According to his obituary by the Alaska Business Hall of Fame in 1985, Brindle "rose from humble beginnings as a mine watchman's one to establish one of Alaska's top seafood processing enterprises."
"His gruff, hard driving exterior, along with his business savvy, earned him high respect in the industry," the Hall noted. "But those closest to him all agree: His true nature was reflected by his loyalty, generosity and integrity."
A.W. "Winn" Brindle was born in Seattle 1901. His parents were Alexander and Marie Brindle. When he was still an infant, his family moved to Kasaan, where his father was a watchman at a nearby mine. In 1908, Marie Brindle insisted the family move to Ketchikan so Winn and his siblings could attend school. At that point, family members say, Winn spoke Haida more fluently than English.
As a child, Brindle showed the entrepreneurial spirit, collecting Seattle from the steamships at the Ketchikan docks and reselling them to locals who wanted news from the outside world.
Legendary Ketchikan cannery owner once appeared in baby food ad
He also - with the help of his younger brothers - hauled coal to Ketchikan households, including those up many flights of stairs.
When his father died, Winn had to take on additional duties. Winn and his older brothers took on many odd jobs and, at one point, even purchased a vessel to haul ore from mines in the region.
The major move in his life was when he and his brother Harold purchased the Walsh-Moore Cannery in Ward Cove inn 1928. The cannery had opened in 1912 and would operate until 2003.
Renaming the cannery, Wards Cove Packing, the Brindle's would use it as a springboard to a statewide cannery empire. Although the Great Depression soon put a damper on many regional industries, salmon canning - especially the individual ones that were not tied down by large amounts of corporate debt - survived, and Wards Cove was one of the lucky ones.
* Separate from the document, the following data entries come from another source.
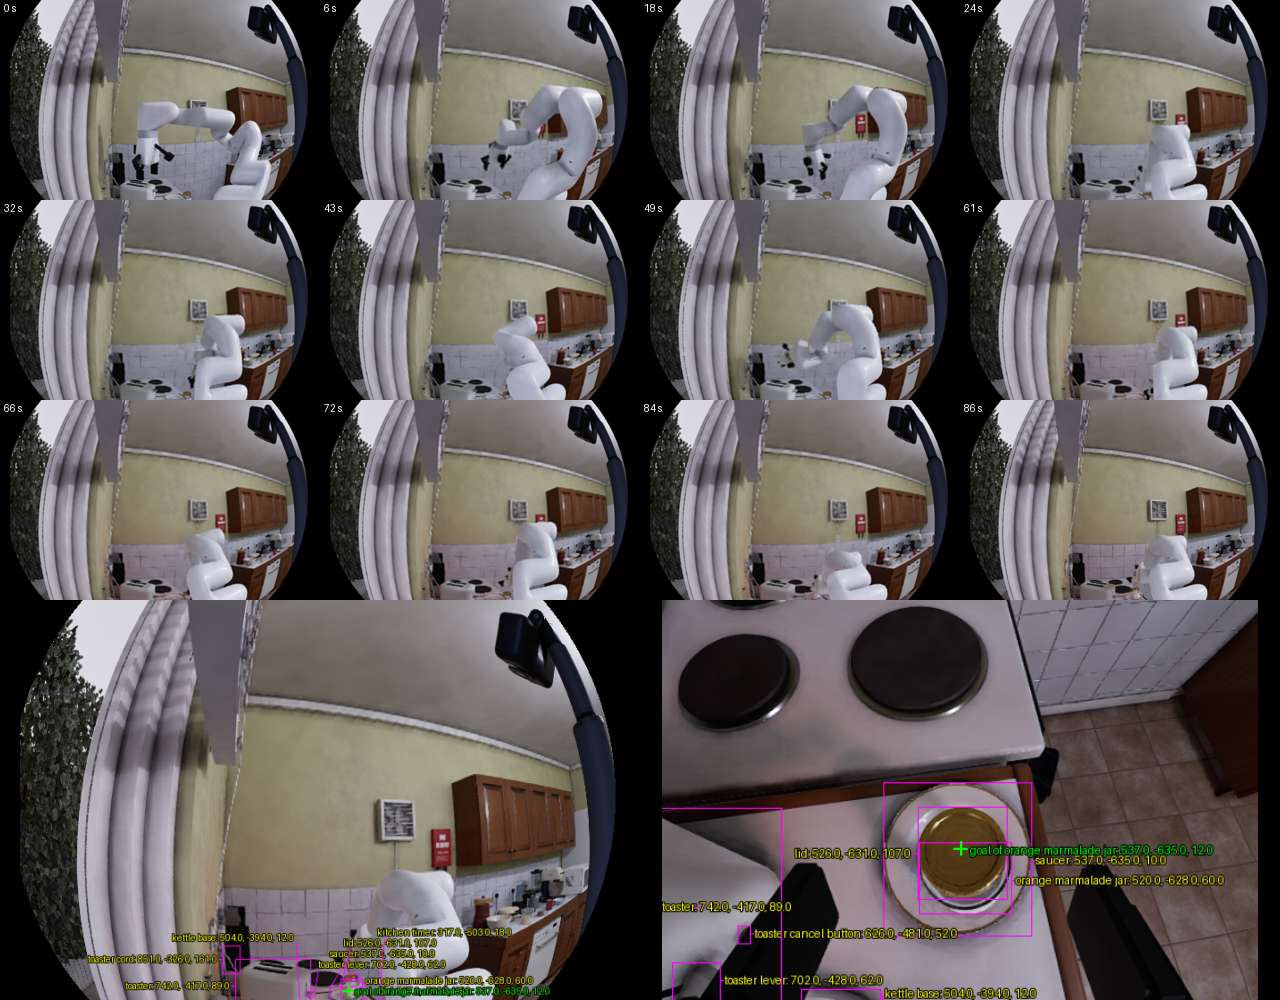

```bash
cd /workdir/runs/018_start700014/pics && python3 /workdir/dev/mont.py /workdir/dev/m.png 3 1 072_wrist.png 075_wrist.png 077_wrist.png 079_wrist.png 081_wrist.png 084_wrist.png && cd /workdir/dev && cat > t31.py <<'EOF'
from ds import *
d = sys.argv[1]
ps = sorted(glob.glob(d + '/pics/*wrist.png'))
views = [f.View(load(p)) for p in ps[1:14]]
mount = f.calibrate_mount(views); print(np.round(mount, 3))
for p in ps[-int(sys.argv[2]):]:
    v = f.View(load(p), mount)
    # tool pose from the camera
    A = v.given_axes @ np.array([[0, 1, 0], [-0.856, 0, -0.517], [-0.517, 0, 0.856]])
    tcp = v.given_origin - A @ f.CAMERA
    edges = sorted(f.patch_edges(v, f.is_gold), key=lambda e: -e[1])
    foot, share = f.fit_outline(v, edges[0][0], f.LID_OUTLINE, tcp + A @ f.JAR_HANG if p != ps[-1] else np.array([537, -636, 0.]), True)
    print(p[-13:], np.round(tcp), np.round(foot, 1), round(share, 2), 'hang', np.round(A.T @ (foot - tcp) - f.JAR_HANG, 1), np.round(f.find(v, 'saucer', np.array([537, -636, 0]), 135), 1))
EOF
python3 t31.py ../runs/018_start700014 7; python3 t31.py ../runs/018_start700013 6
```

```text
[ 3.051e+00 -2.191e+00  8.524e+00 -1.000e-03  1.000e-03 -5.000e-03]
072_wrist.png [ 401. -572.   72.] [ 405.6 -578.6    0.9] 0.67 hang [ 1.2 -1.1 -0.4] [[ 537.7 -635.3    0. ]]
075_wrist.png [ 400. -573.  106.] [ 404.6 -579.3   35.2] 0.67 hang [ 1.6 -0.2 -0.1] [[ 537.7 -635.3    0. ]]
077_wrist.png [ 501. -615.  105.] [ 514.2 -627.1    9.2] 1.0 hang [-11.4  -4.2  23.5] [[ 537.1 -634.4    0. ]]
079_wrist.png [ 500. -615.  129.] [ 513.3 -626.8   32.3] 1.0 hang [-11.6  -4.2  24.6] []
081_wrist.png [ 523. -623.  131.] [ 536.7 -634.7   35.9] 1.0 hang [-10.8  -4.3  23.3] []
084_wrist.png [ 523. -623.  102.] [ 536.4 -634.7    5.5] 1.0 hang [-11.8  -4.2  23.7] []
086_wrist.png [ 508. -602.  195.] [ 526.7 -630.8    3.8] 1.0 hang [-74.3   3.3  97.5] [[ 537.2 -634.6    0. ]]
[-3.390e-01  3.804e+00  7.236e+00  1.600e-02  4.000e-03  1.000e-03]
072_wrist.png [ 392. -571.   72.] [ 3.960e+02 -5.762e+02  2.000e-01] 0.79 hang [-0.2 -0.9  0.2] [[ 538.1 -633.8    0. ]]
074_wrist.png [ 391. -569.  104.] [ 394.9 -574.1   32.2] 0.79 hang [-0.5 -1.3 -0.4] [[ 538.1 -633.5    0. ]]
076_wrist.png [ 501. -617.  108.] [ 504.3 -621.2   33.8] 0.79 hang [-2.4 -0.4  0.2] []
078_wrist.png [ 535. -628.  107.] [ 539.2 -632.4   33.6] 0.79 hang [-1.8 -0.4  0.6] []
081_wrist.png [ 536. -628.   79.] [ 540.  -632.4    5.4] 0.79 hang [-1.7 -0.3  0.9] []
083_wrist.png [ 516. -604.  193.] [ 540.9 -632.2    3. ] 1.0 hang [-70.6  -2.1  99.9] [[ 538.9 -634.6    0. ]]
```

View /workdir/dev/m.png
Like many Ketchikan men, Brindle served in The Aleutians during World War II. He rose to the rank of major in the U.S. Army.
After the war, Brindle led his company as it expanded by consolidating with other entities in the industry. In 1948, Wards Cove Packing acquired the Red Salmon Canning Co. which dominated Bristol Bay in those days. In 1958, Wards Cove purchased the Alaska operations of Libby, McNeil and Libby, then with significant operations in Southeast, Bristol Bay and Cook Inlet. In the 1960s, Wards Cove continued to expand, adding canneries in Alitak, Port Bailey, Excursion Inlet, Haines, Hoonah and Kodiak Island.
Brindle was also at the forefront of scientific management of the industry. He helped created the Washington Fisheries Research Institute in 1946 and promoted research on Alaska salmon stocks.
Although the elimination of fish traps with the coming of Statehood in 1959 added uncertainty to the industry, Brindle plowed ahead and continued to expand, also entering into partnerships with the Columbia River Packers Association to eventually form Columbia-Wards Cove Fisheries.
Outside of the salmon canning industry, Brindle was also active. He was president of the Tongass Trading Company and was an early investor in the Baranof Hotel in Juneau. He was a director of the Miners and Merchants Bank in Ketchikan and director of the National Bank of Alaska.
He was one of the founders of the Alaska Chamber of Commerce and was awarded the "Outstanding Alaskan Award" in 1969. A scholarship was created in his honor that still sponsors students studying fishery science 60 years later.
Brindle died in July 4, 1977, and was buried in Holyrood Catholic Cemetery in Shoreline, Washington. The company he founded would continue to operate until 2002 when market and industry changes prevented the company from continuing.
By then, of course, Mellin's Food no longer existed, but by all accounts, Winn Brindle had continued to "do splendidly."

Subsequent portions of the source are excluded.